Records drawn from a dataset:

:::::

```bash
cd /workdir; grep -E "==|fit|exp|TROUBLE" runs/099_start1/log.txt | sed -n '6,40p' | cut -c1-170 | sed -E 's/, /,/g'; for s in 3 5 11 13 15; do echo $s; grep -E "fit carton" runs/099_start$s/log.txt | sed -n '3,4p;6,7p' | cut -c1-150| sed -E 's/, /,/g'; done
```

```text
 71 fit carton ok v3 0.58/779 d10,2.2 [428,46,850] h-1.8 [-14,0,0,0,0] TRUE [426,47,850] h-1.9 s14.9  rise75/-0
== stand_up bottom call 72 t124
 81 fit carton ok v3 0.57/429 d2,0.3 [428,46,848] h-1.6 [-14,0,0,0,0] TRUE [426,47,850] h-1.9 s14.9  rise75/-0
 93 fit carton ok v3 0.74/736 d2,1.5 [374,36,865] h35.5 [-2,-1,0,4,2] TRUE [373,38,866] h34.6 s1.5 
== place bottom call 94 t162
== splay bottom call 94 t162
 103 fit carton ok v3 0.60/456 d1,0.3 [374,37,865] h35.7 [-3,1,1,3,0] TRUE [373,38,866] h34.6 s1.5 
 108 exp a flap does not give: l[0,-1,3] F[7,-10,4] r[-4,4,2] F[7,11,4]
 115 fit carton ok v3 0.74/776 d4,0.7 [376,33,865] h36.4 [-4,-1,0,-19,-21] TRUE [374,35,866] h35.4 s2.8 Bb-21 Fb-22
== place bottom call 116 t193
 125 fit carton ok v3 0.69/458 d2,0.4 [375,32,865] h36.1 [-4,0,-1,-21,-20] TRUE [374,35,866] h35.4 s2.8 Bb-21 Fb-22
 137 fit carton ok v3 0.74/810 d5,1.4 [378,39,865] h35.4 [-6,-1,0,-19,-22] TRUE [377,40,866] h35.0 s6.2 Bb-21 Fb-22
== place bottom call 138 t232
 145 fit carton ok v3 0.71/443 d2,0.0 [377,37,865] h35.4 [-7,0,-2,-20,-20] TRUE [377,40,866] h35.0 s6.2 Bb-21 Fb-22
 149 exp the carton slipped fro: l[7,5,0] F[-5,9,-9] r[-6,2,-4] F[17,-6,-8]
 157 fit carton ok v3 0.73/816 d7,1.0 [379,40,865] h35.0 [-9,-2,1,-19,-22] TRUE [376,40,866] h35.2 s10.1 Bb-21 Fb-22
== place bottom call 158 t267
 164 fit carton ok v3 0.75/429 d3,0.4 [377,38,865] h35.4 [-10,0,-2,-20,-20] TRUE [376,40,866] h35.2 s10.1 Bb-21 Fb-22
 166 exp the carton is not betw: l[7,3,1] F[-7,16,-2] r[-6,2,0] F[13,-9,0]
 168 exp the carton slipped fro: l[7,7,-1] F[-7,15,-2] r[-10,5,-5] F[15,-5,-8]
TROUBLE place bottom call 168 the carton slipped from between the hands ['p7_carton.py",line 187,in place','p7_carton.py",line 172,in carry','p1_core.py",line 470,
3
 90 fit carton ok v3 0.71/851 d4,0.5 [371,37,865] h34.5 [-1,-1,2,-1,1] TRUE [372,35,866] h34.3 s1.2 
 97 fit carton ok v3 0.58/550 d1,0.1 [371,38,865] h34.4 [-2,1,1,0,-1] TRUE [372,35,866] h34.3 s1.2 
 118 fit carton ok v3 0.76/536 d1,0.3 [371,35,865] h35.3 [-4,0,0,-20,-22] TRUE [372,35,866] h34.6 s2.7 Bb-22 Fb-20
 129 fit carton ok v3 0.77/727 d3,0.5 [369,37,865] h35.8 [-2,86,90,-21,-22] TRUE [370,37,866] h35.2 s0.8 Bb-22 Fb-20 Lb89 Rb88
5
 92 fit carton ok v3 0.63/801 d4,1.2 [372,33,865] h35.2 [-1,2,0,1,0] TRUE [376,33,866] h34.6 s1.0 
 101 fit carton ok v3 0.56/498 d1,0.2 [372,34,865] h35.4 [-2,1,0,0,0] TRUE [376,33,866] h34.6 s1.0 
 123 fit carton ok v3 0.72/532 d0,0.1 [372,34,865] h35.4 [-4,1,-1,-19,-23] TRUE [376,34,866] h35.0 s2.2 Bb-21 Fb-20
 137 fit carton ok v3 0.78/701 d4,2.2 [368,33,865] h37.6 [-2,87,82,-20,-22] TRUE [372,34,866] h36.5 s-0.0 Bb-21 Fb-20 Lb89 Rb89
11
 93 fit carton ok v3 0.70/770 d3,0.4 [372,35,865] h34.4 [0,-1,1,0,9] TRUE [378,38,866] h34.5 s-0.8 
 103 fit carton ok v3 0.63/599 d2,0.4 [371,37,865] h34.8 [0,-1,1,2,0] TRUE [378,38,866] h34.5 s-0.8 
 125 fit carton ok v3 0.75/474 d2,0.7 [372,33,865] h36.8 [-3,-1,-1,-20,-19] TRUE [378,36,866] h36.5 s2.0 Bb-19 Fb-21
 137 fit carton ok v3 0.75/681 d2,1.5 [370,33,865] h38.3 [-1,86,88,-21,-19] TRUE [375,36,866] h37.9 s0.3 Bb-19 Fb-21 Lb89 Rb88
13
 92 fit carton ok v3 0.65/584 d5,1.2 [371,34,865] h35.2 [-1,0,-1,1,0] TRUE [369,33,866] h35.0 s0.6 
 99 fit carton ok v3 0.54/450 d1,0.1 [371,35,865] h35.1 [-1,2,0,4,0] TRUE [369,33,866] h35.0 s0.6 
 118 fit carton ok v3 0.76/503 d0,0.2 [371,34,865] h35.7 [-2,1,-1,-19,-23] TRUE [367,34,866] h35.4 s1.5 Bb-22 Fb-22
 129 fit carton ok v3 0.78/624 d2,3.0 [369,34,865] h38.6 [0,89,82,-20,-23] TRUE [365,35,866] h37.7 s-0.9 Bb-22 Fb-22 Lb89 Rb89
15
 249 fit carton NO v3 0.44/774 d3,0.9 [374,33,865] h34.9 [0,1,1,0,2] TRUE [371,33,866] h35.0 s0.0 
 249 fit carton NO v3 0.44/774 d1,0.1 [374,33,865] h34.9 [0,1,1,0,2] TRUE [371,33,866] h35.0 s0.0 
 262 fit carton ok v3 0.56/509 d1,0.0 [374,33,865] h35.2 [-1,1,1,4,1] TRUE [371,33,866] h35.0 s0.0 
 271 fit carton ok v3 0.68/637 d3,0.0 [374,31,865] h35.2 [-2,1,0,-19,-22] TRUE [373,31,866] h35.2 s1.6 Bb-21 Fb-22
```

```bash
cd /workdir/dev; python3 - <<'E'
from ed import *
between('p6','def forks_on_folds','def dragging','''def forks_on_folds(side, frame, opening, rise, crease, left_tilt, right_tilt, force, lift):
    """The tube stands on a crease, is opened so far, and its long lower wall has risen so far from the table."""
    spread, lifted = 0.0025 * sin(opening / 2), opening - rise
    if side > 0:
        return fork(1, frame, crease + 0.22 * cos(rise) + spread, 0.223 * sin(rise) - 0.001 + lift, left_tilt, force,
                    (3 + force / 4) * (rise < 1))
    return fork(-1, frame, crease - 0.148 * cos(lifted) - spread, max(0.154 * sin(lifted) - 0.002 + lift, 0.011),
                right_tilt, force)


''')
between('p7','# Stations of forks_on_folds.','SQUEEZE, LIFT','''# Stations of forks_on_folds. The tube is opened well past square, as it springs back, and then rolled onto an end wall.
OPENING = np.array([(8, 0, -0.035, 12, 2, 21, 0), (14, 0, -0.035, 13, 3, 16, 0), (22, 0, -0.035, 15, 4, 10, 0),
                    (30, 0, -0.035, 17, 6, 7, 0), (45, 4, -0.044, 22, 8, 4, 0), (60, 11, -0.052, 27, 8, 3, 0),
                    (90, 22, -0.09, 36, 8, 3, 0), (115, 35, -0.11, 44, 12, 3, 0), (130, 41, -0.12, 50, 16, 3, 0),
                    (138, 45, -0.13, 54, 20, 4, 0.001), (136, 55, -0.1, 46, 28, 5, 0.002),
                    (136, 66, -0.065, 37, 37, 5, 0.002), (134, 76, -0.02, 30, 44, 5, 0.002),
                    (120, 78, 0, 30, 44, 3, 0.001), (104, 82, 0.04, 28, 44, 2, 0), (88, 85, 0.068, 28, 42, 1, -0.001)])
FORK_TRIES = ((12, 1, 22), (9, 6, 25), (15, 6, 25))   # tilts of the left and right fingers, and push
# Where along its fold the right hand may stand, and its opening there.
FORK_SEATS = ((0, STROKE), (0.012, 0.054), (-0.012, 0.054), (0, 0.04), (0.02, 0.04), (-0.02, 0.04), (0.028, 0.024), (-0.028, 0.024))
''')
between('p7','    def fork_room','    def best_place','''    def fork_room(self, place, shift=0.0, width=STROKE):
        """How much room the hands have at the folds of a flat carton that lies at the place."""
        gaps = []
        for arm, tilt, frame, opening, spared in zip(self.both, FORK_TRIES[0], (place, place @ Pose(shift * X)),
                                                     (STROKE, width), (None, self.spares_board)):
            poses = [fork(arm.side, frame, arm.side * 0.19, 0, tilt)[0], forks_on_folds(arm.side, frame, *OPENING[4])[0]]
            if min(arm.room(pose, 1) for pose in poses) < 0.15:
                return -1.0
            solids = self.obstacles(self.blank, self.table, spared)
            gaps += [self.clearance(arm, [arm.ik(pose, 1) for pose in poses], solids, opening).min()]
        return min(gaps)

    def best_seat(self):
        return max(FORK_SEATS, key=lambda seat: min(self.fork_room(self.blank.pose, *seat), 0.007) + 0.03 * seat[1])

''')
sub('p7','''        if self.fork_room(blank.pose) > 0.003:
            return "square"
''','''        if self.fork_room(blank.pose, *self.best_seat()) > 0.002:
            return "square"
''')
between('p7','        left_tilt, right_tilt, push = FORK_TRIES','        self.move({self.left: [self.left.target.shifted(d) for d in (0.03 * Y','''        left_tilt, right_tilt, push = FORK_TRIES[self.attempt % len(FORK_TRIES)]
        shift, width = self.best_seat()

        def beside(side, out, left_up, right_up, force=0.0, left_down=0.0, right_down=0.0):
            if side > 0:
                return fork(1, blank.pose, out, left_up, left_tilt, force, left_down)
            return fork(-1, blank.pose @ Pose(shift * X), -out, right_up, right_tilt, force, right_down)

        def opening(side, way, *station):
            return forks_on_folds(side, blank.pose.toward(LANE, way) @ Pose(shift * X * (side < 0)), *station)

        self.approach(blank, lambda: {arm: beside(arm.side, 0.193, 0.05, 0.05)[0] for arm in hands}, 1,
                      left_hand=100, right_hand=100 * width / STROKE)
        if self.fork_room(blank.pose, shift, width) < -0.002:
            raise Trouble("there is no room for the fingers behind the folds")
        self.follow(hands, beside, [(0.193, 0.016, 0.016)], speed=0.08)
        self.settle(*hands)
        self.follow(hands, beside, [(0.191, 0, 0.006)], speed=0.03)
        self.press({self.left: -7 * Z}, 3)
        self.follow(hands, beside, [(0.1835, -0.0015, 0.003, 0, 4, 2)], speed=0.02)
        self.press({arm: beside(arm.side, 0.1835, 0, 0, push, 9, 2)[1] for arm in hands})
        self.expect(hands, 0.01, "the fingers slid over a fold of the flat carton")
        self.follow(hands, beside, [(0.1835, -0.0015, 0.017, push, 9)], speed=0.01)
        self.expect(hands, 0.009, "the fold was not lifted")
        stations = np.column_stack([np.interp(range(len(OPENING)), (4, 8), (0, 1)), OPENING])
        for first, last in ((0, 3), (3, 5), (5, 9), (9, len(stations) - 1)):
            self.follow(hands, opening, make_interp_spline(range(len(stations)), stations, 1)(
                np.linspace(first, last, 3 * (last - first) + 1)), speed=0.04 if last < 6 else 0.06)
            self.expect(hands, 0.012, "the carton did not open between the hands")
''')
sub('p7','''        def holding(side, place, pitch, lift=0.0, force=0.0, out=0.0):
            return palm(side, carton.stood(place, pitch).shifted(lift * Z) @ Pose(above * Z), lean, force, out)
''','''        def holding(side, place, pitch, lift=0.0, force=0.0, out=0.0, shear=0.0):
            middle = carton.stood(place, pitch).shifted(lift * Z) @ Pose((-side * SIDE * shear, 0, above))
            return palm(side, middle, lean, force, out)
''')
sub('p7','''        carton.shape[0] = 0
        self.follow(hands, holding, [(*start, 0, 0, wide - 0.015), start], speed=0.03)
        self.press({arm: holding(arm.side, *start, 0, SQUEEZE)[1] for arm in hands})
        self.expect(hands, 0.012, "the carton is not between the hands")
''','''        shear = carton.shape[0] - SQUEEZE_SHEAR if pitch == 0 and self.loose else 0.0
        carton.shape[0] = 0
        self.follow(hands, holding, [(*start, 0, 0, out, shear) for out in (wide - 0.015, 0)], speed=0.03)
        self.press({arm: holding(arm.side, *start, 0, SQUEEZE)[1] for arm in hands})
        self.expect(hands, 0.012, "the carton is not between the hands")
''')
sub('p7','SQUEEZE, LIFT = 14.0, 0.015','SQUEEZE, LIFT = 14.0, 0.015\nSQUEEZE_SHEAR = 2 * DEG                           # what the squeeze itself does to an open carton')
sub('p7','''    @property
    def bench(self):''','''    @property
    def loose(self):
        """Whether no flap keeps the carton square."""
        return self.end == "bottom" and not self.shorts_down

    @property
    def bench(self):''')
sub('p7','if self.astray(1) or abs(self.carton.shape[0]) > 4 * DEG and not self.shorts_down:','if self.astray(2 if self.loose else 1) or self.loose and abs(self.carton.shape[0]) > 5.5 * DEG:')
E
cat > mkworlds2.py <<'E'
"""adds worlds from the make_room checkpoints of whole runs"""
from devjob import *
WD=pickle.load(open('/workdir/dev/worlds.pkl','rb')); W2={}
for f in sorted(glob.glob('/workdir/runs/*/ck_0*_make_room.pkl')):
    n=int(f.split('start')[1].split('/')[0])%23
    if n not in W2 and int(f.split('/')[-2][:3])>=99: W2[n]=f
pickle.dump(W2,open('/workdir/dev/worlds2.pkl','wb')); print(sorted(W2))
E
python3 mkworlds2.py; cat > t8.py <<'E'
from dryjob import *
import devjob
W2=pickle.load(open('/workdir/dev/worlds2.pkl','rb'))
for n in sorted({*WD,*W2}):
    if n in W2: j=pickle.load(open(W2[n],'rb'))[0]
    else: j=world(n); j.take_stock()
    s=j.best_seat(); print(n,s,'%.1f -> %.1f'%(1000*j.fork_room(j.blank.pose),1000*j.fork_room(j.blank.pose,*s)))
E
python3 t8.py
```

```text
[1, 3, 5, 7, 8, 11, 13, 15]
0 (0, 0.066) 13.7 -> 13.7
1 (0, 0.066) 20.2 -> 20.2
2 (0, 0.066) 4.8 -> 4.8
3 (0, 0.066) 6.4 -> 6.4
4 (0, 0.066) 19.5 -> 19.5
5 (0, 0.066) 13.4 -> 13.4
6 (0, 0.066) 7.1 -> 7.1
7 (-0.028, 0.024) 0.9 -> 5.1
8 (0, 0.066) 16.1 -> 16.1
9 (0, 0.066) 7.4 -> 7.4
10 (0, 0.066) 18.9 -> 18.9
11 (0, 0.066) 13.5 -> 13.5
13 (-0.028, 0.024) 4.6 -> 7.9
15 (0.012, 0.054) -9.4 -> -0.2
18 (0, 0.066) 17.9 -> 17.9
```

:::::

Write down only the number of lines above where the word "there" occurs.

2